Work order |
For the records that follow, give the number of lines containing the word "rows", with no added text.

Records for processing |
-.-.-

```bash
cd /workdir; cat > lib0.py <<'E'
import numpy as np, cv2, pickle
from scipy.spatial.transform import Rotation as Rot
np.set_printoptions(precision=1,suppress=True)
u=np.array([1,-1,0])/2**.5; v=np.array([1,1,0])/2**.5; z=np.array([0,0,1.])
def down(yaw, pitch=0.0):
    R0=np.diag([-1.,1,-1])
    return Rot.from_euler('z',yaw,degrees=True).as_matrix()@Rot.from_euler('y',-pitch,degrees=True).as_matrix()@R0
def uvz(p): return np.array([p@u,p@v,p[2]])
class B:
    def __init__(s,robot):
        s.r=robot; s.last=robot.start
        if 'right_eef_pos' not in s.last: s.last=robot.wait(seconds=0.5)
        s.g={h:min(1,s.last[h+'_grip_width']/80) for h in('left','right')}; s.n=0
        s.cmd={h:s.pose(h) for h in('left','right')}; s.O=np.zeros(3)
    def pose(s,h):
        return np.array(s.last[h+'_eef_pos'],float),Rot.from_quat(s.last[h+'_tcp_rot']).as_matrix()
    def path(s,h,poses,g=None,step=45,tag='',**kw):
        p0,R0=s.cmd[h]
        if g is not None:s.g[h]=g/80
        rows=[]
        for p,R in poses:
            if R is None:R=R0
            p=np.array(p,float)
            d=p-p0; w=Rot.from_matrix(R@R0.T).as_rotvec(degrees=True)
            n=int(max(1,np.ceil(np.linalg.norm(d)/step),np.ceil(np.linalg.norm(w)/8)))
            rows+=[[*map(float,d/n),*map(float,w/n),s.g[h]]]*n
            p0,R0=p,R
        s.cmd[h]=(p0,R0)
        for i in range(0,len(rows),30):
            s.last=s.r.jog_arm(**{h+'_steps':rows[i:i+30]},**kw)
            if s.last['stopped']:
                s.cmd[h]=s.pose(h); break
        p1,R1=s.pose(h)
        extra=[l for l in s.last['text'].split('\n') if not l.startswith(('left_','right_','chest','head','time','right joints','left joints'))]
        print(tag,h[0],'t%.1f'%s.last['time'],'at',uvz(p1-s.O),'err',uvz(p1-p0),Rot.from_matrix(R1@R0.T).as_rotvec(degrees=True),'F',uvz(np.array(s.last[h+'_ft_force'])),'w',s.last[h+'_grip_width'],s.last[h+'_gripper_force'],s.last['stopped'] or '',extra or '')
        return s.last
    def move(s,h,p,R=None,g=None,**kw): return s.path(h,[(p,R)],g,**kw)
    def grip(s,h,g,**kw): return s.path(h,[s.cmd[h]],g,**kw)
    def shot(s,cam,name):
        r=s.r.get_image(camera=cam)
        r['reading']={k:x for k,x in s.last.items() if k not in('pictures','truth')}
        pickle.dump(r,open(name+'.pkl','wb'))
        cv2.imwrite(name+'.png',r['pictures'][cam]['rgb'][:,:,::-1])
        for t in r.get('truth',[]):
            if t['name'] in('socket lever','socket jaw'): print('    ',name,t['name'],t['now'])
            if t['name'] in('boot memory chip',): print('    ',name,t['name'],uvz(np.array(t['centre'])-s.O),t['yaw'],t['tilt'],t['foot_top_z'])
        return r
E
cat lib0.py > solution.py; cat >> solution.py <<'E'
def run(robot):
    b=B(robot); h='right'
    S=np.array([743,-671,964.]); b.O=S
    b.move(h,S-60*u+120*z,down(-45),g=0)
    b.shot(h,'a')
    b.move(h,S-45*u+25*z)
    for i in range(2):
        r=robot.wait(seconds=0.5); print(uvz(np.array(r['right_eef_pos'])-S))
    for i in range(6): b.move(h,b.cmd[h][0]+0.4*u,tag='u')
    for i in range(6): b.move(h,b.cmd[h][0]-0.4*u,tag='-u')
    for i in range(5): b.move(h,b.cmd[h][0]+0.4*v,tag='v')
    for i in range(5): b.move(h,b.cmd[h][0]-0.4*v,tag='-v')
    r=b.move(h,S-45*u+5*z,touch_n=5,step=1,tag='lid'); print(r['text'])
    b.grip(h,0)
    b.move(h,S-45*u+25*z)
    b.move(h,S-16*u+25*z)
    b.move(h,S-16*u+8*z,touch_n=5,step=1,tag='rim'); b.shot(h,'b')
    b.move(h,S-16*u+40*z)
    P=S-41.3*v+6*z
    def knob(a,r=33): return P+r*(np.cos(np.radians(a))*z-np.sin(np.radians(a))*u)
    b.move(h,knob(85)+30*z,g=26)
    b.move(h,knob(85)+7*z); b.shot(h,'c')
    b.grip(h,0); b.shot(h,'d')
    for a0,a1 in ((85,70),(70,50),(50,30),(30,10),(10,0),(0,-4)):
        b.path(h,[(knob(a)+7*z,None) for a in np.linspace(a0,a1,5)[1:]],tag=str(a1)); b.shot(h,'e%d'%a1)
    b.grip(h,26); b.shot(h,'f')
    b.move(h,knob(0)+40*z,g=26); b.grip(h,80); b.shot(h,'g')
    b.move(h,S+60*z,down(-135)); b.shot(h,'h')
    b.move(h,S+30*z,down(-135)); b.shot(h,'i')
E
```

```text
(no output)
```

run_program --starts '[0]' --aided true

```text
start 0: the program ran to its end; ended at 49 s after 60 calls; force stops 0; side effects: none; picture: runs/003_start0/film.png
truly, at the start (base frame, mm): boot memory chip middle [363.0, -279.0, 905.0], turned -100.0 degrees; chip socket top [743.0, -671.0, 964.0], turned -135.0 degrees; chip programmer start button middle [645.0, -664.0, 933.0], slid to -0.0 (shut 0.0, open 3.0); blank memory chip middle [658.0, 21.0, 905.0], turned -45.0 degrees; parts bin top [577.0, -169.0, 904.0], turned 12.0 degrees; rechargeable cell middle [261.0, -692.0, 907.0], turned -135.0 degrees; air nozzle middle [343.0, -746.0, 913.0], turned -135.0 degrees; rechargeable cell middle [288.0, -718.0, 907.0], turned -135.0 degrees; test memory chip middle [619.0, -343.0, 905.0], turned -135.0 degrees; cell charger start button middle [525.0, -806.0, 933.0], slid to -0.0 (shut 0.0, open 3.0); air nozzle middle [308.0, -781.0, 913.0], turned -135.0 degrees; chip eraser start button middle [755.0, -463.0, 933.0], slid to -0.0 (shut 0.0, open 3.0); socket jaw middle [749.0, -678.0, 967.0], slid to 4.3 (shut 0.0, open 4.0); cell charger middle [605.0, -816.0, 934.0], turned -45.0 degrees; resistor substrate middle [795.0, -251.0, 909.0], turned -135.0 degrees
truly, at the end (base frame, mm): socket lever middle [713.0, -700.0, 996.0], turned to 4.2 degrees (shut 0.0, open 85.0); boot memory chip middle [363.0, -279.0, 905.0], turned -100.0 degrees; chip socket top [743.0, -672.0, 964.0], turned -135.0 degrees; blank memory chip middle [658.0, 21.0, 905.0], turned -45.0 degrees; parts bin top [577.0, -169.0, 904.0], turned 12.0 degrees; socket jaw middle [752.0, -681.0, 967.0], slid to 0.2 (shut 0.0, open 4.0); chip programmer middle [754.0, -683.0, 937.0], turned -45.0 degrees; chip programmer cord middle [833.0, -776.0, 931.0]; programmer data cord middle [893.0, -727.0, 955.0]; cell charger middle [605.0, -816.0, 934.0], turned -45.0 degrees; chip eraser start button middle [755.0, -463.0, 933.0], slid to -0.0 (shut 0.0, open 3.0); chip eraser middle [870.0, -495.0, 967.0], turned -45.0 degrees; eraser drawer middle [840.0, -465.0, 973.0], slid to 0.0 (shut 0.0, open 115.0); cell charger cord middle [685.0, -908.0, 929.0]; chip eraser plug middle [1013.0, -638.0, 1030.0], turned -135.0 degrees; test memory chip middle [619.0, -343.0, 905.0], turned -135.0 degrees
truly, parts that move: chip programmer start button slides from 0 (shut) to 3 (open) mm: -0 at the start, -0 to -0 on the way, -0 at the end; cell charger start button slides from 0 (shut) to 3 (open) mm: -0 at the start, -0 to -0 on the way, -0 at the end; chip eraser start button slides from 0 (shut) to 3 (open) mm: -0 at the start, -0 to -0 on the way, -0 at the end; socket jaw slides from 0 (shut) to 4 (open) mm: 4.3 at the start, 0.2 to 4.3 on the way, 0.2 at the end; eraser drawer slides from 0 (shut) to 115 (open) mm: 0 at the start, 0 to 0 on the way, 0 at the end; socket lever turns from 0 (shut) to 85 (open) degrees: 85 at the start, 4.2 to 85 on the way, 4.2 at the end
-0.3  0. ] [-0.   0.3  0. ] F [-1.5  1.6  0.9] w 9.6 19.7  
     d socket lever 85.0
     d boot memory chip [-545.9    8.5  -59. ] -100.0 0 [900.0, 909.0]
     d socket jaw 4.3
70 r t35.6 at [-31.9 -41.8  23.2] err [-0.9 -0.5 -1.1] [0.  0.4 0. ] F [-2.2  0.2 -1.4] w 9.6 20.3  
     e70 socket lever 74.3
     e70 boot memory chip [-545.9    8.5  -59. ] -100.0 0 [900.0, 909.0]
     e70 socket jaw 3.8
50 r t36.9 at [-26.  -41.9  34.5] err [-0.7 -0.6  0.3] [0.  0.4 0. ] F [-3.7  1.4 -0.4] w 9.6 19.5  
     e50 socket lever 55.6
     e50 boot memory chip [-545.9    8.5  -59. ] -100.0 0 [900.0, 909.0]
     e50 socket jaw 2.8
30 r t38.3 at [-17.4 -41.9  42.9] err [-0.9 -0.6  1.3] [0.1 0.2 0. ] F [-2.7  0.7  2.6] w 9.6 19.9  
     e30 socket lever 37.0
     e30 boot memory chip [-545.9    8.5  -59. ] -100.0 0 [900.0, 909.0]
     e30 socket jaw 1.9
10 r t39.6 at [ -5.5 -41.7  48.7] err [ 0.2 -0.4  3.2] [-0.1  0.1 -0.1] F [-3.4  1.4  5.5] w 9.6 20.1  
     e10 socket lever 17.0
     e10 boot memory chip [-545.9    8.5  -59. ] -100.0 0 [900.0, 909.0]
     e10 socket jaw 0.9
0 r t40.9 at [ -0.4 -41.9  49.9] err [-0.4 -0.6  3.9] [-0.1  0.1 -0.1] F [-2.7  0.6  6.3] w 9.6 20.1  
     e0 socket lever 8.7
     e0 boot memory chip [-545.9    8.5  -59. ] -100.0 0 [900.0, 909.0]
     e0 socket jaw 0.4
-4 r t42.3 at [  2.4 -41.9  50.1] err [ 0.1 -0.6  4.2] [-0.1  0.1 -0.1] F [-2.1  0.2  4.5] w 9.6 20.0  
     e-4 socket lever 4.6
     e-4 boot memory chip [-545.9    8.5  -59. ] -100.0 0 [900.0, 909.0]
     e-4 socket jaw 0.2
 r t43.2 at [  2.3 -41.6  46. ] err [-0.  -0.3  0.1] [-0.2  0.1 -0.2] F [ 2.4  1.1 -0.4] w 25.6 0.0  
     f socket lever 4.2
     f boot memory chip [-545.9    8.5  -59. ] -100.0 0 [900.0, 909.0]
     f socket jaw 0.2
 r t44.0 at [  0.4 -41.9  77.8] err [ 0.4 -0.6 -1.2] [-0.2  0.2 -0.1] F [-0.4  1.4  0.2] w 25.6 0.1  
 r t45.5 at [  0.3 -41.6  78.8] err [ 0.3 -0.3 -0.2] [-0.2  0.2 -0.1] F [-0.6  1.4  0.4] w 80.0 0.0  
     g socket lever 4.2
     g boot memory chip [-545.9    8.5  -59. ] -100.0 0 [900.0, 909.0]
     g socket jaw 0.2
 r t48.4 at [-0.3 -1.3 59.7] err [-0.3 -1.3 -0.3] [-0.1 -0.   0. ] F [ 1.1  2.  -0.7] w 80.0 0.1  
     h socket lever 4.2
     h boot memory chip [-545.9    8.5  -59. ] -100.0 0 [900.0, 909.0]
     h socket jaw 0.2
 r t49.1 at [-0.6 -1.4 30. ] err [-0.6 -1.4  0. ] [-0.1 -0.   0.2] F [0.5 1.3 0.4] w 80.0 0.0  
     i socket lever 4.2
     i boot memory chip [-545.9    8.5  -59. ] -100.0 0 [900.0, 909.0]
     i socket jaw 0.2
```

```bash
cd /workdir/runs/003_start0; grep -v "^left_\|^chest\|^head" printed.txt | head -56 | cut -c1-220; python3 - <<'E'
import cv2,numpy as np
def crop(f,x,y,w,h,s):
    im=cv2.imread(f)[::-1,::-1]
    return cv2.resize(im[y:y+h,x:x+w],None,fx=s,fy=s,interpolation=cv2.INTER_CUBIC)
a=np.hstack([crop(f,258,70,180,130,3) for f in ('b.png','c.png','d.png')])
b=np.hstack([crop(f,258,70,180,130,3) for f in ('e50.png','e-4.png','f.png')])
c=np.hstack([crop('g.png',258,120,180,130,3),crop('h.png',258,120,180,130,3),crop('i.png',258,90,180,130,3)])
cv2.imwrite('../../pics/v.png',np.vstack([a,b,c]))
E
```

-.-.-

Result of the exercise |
4